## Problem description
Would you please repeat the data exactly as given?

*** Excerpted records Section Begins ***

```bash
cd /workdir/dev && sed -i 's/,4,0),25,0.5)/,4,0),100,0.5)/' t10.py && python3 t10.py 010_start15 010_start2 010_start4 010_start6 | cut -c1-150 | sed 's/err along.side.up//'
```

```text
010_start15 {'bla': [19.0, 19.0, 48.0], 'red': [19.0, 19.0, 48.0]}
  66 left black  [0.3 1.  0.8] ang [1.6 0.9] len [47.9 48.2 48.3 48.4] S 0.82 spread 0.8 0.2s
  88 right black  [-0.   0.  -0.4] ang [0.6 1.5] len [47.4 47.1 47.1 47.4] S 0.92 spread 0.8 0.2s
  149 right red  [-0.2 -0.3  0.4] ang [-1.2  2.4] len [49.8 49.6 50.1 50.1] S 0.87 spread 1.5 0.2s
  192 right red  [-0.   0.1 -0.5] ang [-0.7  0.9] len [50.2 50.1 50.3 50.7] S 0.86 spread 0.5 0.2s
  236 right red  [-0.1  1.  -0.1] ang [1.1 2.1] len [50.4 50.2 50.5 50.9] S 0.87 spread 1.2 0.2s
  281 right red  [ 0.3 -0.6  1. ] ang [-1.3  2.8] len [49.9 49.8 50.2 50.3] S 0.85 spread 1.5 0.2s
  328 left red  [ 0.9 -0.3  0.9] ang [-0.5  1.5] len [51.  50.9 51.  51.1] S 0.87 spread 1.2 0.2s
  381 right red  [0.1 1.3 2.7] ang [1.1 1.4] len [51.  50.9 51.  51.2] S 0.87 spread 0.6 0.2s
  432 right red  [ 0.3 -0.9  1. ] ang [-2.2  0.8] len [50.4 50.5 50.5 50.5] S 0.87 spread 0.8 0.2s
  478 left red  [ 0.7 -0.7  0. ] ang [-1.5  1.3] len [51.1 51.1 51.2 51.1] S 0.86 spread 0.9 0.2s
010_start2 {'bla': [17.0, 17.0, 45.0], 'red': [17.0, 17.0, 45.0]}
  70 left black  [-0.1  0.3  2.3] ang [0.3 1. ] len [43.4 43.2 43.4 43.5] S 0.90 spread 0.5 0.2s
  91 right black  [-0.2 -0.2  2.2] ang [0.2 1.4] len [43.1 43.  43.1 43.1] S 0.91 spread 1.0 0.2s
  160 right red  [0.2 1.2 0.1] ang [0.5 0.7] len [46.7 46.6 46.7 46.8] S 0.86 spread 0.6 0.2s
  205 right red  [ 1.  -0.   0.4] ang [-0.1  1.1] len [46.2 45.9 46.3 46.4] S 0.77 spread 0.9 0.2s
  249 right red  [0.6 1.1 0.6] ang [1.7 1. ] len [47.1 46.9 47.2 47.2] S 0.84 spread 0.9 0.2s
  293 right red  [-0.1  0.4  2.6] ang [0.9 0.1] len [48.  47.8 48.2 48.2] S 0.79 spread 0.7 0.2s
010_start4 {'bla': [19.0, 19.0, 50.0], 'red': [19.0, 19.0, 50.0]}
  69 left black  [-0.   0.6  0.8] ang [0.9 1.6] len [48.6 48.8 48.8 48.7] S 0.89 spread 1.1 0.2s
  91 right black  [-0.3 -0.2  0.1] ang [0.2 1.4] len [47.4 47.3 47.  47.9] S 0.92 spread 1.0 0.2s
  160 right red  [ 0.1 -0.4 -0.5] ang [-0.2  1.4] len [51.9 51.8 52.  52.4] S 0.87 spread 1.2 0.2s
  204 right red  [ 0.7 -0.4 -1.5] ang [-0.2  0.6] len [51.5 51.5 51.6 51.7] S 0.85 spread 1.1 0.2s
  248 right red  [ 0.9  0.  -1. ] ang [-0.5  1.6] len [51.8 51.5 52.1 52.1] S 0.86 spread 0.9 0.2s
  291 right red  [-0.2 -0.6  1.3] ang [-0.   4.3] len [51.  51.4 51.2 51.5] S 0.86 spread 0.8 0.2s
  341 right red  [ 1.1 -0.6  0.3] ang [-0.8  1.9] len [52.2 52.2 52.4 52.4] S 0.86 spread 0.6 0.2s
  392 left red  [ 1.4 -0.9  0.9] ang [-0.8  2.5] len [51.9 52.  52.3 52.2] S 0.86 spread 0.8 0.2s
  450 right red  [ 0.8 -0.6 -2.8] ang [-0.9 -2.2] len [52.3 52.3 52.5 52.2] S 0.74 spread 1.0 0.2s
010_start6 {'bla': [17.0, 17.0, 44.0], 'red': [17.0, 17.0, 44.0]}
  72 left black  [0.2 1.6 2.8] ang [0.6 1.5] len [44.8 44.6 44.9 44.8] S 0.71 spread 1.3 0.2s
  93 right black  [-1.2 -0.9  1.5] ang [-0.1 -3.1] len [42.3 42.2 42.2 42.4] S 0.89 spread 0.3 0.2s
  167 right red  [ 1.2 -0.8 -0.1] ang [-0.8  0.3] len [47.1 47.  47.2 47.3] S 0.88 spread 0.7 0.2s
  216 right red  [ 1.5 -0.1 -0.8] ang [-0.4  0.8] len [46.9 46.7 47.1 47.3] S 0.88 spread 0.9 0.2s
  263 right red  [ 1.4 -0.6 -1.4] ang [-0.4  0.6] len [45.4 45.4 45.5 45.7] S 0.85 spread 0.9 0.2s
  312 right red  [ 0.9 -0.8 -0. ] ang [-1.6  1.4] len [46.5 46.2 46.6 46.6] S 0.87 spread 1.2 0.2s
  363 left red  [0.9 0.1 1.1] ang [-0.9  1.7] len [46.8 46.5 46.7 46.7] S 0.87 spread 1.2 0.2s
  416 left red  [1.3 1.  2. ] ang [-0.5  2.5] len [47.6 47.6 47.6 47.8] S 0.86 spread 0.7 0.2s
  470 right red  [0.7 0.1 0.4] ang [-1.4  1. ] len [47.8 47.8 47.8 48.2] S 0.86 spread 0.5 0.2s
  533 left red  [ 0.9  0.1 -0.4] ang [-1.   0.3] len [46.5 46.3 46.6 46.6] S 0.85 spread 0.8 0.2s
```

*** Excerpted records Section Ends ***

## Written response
```bash
cd /workdir/dev && sed -i 's/,4,0),25,0.5)/,4,0),100,0.5)/' t10.py && python3 t10.py 010_start15 010_start2 010_start4 010_start6 | cut -c1-150 | sed 's/err along.side.up//'
```

```text
010_start15 {'bla': [19.0, 19.0, 48.0], 'red': [19.0, 19.0, 48.0]}
  66 left black  [0.3 1.  0.8] ang [1.6 0.9] len [47.9 48.2 48.3 48.4] S 0.82 spread 0.8 0.2s
  88 right black  [-0.   0.  -0.4] ang [0.6 1.5] len [47.4 47.1 47.1 47.4] S 0.92 spread 0.8 0.2s
  149 right red  [-0.2 -0.3  0.4] ang [-1.2  2.4] len [49.8 49.6 50.1 50.1] S 0.87 spread 1.5 0.2s
  192 right red  [-0.   0.1 -0.5] ang [-0.7  0.9] len [50.2 50.1 50.3 50.7] S 0.86 spread 0.5 0.2s
  236 right red  [-0.1  1.  -0.1] ang [1.1 2.1] len [50.4 50.2 50.5 50.9] S 0.87 spread 1.2 0.2s
  281 right red  [ 0.3 -0.6  1. ] ang [-1.3  2.8] len [49.9 49.8 50.2 50.3] S 0.85 spread 1.5 0.2s
  328 left red  [ 0.9 -0.3  0.9] ang [-0.5  1.5] len [51.  50.9 51.  51.1] S 0.87 spread 1.2 0.2s
  381 right red  [0.1 1.3 2.7] ang [1.1 1.4] len [51.  50.9 51.  51.2] S 0.87 spread 0.6 0.2s
  432 right red  [ 0.3 -0.9  1. ] ang [-2.2  0.8] len [50.4 50.5 50.5 50.5] S 0.87 spread 0.8 0.2s
  478 left red  [ 0.7 -0.7  0. ] ang [-1.5  1.3] len [51.1 51.1 51.2 51.1] S 0.86 spread 0.9 0.2s
010_start2 {'bla': [17.0, 17.0, 45.0], 'red': [17.0, 17.0, 45.0]}
  70 left black  [-0.1  0.3  2.3] ang [0.3 1. ] len [43.4 43.2 43.4 43.5] S 0.90 spread 0.5 0.2s
  91 right black  [-0.2 -0.2  2.2] ang [0.2 1.4] len [43.1 43.  43.1 43.1] S 0.91 spread 1.0 0.2s
  160 right red  [0.2 1.2 0.1] ang [0.5 0.7] len [46.7 46.6 46.7 46.8] S 0.86 spread 0.6 0.2s
  205 right red  [ 1.  -0.   0.4] ang [-0.1  1.1] len [46.2 45.9 46.3 46.4] S 0.77 spread 0.9 0.2s
  249 right red  [0.6 1.1 0.6] ang [1.7 1. ] len [47.1 46.9 47.2 47.2] S 0.84 spread 0.9 0.2s
  293 right red  [-0.1  0.4  2.6] ang [0.9 0.1] len [48.  47.8 48.2 48.2] S 0.79 spread 0.7 0.2s
010_start4 {'bla': [19.0, 19.0, 50.0], 'red': [19.0, 19.0, 50.0]}
  69 left black  [-0.   0.6  0.8] ang [0.9 1.6] len [48.6 48.8 48.8 48.7] S 0.89 spread 1.1 0.2s
  91 right black  [-0.3 -0.2  0.1] ang [0.2 1.4] len [47.4 47.3 47.  47.9] S 0.92 spread 1.0 0.2s
  160 right red  [ 0.1 -0.4 -0.5] ang [-0.2  1.4] len [51.9 51.8 52.  52.4] S 0.87 spread 1.2 0.2s
  204 right red  [ 0.7 -0.4 -1.5] ang [-0.2  0.6] len [51.5 51.5 51.6 51.7] S 0.85 spread 1.1 0.2s
  248 right red  [ 0.9  0.  -1. ] ang [-0.5  1.6] len [51.8 51.5 52.1 52.1] S 0.86 spread 0.9 0.2s
  291 right red  [-0.2 -0.6  1.3] ang [-0.   4.3] len [51.  51.4 51.2 51.5] S 0.86 spread 0.8 0.2s
  341 right red  [ 1.1 -0.6  0.3] ang [-0.8  1.9] len [52.2 52.2 52.4 52.4] S 0.86 spread 0.6 0.2s
  392 left red  [ 1.4 -0.9  0.9] ang [-0.8  2.5] len [51.9 52.  52.3 52.2] S 0.86 spread 0.8 0.2s
  450 right red  [ 0.8 -0.6 -2.8] ang [-0.9 -2.2] len [52.3 52.3 52.5 52.2] S 0.74 spread 1.0 0.2s
010_start6 {'bla': [17.0, 17.0, 44.0], 'red': [17.0, 17.0, 44.0]}
  72 left black  [0.2 1.6 2.8] ang [0.6 1.5] len [44.8 44.6 44.9 44.8] S 0.71 spread 1.3 0.2s
  93 right black  [-1.2 -0.9  1.5] ang [-0.1 -3.1] len [42.3 42.2 42.2 42.4] S 0.89 spread 0.3 0.2s
  167 right red  [ 1.2 -0.8 -0.1] ang [-0.8  0.3] len [47.1 47.  47.2 47.3] S 0.88 spread 0.7 0.2s
  216 right red  [ 1.5 -0.1 -0.8] ang [-0.4  0.8] len [46.9 46.7 47.1 47.3] S 0.88 spread 0.9 0.2s
  263 right red  [ 1.4 -0.6 -1.4] ang [-0.4  0.6] len [45.4 45.4 45.5 45.7] S 0.85 spread 0.9 0.2s
  312 right red  [ 0.9 -0.8 -0. ] ang [-1.6  1.4] len [46.5 46.2 46.6 46.6] S 0.87 spread 1.2 0.2s
  363 left red  [0.9 0.1 1.1] ang [-0.9  1.7] len [46.8 46.5 46.7 46.7] S 0.87 spread 1.2 0.2s
  416 left red  [1.3 1.  2. ] ang [-0.5  2.5] len [47.6 47.6 47.6 47.8] S 0.86 spread 0.7 0.2s
  470 right red  [0.7 0.1 0.4] ang [-1.4  1. ] len [47.8 47.8 47.8 48.2] S 0.86 spread 0.5 0.2s
  533 left red  [ 0.9  0.1 -0.4] ang [-1.   0.3] len [46.5 46.3 46.6 46.6] S 0.85 spread 0.8 0.2s
```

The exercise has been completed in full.